Wednesday, July 28, 2010

Review: Sangria's, Part II

One of the first restaurants we reviewed was Sangria's, a tapas restaurant where we had a light lunch. We knew it was just a trial, though -- we can't let a tapas restaurant go without a real meal. We went back for our anniversary (which was over 6 weeks ago, so that tells you how far behind I am) for tapas.

For our first round, we got the fried calamari, the patatas aioli, and the chorizo in wine sauce; the second round was meatballs and a salad. We got a carafe of sangria to accompany our meal. Anyone who knows the kind of eating we usually do at a tapas restaurant already knows that something was amiss if we only did two rounds of five dishes. And it was -- salt and oil.

The chorizo, for instance, was outstanding -- smoky, fatty chorizo, plenty of melt-in-your-mouth onions, a deep umami flavor to the sauce -- but it was all we could do to eat it all from the salt. Everything but the salad followed the same pattern -- delicious thanks to all of the salt and oil, but difficult to finish for the same reasons. Unfortunately, this is neither authentic to Spanish tapas nor appropriate to the ways Americans eat tapas. It might be more reasonable to start with a plate or two before a pan of paella (which we have not tried), but Sangria's was a difficult place to make a meal.

The calamari followed the same pattern: barely overcooked at all, far less so than most American restaurants, but Melanie likened it to Kentucky Fried Squid -- heavy breading that overwhelmed the flavor of the squid itself.

And so on: the potatoes were nicely fried, but swam in oil with a layer of heavy aioli on top; the meatballs were garlicky and flavorful, which was partially owed to the hefty helping of salt they had.

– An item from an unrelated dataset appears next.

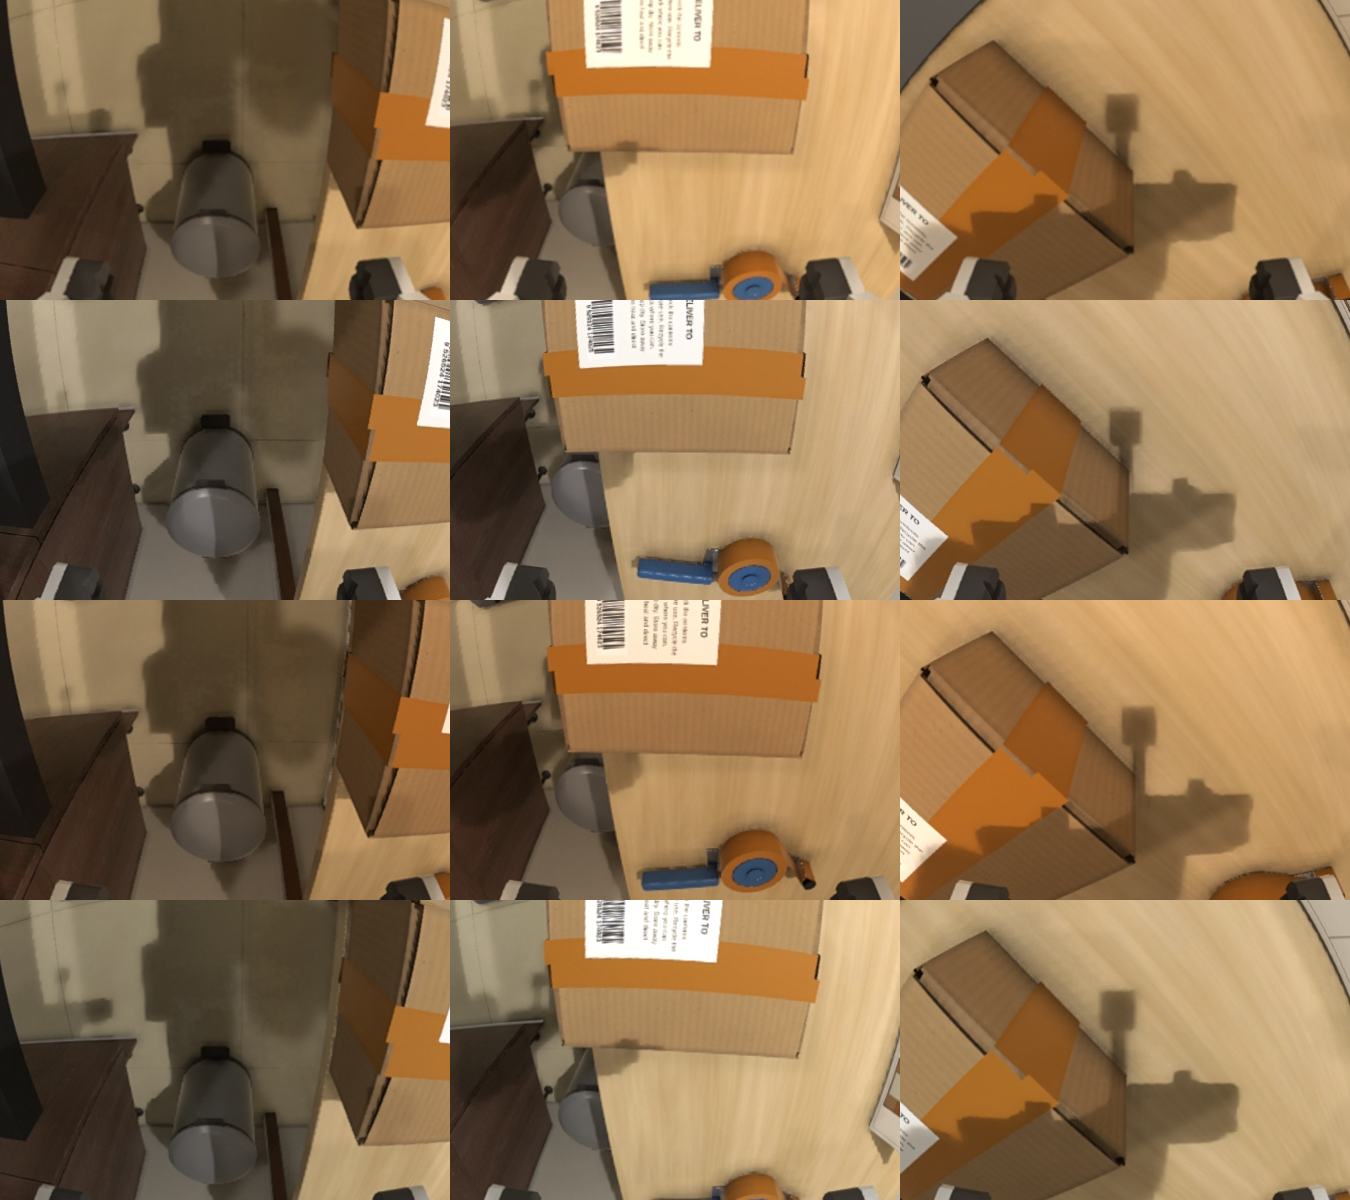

Sangria's does deserve applause, though, for their willingness to shy from an excess of consistency. The sangria had different fruit, following what was seasonally available, and the salad was topped with different stuff -- different cheese, different charcuterie, etc. Kudos to Sangria's for bucking the insistence that every dish must be cookie-cutter identical and keeping our palates entertained day after day.

In the end, that openness to variation could come in handy, since Sangria's is definitely the sort of place I could start out most any night with a tapa and a glass of sangria. For appetizers or a light lunch, Sangria's is wonderful, but for a meal -- maybe not so much.